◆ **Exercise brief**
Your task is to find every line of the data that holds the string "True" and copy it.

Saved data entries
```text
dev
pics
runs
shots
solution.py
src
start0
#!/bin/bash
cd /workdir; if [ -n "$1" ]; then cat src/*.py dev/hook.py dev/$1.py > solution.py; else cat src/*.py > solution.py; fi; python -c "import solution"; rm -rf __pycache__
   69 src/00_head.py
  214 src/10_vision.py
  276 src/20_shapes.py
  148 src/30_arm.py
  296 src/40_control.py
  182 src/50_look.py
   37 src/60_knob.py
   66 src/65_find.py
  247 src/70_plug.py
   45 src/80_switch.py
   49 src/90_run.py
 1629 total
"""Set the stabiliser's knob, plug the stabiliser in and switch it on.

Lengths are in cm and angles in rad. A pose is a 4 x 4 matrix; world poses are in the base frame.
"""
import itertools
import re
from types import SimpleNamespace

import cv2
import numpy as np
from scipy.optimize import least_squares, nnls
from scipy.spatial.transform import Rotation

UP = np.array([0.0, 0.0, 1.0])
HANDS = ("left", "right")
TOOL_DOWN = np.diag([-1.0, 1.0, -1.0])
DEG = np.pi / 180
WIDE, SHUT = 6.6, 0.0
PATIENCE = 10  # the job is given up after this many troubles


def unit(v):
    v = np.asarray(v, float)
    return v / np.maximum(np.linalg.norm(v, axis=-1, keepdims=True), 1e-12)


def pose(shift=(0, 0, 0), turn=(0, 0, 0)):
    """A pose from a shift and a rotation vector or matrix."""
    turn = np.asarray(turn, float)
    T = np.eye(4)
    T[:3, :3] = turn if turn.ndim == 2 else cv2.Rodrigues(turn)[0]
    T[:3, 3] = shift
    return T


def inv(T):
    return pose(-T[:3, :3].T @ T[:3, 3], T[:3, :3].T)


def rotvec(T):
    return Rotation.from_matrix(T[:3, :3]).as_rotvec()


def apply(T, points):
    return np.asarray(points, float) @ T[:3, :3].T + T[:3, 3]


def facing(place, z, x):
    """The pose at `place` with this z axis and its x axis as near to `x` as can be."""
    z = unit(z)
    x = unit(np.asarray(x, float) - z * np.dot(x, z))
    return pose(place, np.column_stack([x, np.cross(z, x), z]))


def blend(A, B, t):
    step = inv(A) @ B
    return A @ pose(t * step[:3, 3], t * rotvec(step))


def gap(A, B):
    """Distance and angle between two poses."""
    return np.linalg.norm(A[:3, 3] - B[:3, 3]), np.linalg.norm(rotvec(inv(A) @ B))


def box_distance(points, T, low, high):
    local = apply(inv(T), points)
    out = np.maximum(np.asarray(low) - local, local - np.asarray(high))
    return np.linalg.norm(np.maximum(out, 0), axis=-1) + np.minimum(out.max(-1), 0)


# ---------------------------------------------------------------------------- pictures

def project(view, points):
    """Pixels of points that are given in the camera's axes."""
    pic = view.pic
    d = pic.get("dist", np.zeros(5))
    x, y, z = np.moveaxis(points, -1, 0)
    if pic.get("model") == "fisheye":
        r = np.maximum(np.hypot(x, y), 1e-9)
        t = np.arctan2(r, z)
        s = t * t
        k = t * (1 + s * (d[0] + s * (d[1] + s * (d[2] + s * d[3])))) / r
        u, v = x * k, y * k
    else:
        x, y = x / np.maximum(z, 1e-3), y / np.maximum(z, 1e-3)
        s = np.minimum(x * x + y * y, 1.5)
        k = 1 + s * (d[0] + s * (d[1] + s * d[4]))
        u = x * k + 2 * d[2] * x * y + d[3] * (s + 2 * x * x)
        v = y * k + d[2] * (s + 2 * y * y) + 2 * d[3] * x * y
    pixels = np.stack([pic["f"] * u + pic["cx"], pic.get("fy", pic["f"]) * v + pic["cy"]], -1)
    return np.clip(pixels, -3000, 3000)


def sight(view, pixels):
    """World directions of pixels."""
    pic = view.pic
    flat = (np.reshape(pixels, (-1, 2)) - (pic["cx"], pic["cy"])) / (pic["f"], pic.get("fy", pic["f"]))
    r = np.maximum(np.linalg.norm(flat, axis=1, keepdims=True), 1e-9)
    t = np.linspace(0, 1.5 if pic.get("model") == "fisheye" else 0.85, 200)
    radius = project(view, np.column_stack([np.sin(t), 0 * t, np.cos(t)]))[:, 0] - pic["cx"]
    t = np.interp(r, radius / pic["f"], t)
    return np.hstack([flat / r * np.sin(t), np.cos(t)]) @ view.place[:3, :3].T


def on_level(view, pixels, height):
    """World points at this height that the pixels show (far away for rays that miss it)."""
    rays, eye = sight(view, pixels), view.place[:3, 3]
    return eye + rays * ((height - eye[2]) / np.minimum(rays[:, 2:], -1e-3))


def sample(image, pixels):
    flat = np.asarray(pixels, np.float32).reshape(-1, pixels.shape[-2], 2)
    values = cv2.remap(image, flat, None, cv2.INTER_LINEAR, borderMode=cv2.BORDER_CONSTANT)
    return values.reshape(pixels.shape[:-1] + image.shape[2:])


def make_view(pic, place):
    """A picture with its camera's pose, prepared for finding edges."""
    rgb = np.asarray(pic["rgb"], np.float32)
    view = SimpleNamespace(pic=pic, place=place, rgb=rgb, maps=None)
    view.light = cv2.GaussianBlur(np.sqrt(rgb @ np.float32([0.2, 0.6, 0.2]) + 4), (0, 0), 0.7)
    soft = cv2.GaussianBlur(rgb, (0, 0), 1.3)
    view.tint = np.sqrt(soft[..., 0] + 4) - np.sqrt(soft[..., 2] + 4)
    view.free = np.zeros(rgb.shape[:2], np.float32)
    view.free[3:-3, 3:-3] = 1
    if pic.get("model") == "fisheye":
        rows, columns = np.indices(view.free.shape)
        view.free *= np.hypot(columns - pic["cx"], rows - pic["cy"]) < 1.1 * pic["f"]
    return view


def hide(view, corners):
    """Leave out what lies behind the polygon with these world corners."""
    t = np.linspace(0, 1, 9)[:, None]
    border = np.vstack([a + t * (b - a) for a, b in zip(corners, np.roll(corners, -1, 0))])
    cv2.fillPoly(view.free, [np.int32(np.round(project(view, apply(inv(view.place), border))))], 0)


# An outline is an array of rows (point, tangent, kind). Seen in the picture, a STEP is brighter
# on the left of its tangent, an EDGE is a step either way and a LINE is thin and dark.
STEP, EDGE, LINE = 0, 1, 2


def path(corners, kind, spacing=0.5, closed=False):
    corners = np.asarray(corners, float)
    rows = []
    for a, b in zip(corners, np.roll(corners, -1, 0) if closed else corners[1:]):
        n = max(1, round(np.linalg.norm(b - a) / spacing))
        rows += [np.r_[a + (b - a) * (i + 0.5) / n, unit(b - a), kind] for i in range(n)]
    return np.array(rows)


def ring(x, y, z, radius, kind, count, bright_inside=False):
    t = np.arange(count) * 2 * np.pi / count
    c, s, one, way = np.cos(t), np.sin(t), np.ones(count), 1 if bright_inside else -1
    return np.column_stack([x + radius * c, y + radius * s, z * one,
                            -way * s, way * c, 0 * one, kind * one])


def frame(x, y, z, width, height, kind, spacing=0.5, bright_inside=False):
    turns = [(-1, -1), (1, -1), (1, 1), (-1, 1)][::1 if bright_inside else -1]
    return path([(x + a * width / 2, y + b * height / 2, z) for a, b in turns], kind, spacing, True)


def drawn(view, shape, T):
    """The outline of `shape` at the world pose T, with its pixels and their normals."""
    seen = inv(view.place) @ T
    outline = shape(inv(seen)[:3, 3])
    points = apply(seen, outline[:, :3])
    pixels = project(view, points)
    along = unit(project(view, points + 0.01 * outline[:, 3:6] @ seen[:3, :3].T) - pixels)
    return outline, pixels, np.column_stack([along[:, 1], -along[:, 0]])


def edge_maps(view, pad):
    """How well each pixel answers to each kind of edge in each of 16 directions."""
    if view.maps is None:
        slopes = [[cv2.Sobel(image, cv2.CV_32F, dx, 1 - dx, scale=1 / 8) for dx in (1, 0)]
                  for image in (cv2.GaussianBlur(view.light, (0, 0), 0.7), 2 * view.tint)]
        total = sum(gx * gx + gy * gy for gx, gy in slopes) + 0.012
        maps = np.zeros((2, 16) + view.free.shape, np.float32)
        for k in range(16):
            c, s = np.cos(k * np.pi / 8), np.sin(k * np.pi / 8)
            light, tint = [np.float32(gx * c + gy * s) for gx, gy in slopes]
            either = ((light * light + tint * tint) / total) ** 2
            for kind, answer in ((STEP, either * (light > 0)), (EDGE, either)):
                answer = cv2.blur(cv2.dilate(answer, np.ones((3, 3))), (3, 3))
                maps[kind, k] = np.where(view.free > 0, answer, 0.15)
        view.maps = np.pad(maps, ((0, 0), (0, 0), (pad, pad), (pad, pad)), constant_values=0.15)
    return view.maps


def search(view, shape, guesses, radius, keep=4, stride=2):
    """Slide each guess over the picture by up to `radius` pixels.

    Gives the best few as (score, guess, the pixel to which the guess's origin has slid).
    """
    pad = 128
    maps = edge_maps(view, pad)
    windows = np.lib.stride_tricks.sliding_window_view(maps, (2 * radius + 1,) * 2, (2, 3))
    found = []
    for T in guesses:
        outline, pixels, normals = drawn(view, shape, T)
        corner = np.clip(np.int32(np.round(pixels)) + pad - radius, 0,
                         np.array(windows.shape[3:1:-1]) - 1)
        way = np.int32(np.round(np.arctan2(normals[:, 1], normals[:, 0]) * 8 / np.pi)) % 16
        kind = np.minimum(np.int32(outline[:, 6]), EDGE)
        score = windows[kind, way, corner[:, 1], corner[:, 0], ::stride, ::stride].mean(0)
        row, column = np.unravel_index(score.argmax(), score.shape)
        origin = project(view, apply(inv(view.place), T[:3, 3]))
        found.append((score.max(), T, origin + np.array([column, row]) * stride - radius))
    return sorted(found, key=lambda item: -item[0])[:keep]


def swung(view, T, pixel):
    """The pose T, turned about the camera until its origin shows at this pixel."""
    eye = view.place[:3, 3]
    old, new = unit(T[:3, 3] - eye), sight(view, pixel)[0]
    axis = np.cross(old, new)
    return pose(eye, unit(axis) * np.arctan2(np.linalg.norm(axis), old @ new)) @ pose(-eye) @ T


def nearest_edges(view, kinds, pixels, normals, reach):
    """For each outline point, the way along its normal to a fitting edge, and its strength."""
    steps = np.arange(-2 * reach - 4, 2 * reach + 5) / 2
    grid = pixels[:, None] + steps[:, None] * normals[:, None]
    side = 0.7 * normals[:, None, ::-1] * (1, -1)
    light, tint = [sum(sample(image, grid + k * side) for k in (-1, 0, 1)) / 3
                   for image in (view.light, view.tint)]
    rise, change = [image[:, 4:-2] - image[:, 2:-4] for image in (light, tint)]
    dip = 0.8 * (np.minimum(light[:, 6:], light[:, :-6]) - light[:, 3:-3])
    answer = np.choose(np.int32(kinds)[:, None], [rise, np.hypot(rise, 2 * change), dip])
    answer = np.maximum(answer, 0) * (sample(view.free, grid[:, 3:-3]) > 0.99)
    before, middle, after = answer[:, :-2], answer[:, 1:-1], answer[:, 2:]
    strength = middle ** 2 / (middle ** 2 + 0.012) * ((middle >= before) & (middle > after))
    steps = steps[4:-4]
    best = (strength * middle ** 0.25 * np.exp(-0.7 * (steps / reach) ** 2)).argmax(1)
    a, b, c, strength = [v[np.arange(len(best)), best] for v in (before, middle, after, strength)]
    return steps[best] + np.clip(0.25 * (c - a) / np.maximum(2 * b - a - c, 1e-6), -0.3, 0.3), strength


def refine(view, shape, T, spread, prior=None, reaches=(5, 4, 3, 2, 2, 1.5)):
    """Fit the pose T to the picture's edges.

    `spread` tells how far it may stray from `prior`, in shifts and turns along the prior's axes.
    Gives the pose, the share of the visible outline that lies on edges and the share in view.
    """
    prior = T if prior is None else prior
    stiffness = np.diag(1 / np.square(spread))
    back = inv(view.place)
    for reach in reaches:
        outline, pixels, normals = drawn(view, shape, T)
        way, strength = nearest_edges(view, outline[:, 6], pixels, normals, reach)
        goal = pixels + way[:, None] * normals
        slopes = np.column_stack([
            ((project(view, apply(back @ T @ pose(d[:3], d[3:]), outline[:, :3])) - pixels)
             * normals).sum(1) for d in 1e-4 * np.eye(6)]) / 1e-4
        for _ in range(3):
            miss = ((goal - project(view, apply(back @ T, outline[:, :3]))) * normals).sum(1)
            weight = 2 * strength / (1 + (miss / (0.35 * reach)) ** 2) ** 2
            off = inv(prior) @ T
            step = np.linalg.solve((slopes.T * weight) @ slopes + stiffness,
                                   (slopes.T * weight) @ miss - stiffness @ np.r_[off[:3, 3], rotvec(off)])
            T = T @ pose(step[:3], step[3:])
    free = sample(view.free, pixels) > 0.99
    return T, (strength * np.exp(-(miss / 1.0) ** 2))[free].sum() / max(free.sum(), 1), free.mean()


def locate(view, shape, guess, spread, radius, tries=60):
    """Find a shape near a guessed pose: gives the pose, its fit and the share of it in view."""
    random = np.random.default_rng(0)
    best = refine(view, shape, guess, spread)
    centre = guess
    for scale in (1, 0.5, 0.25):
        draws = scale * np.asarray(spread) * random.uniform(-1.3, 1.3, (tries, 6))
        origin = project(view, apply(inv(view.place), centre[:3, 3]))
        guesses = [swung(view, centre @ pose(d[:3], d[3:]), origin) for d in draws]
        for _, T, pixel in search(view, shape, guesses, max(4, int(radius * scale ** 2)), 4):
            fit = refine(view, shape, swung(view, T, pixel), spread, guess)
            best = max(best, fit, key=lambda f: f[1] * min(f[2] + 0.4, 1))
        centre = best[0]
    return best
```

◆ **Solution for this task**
    return v / np.maximum(np.linalg.norm(v, axis=-1, keepdims=True), 1e-12)
    r = np.maximum(np.linalg.norm(flat, axis=1, keepdims=True), 1e-9)
    return path([(x + a * width / 2, y + b * height / 2, z) for a, b in turns], kind, spacing, True)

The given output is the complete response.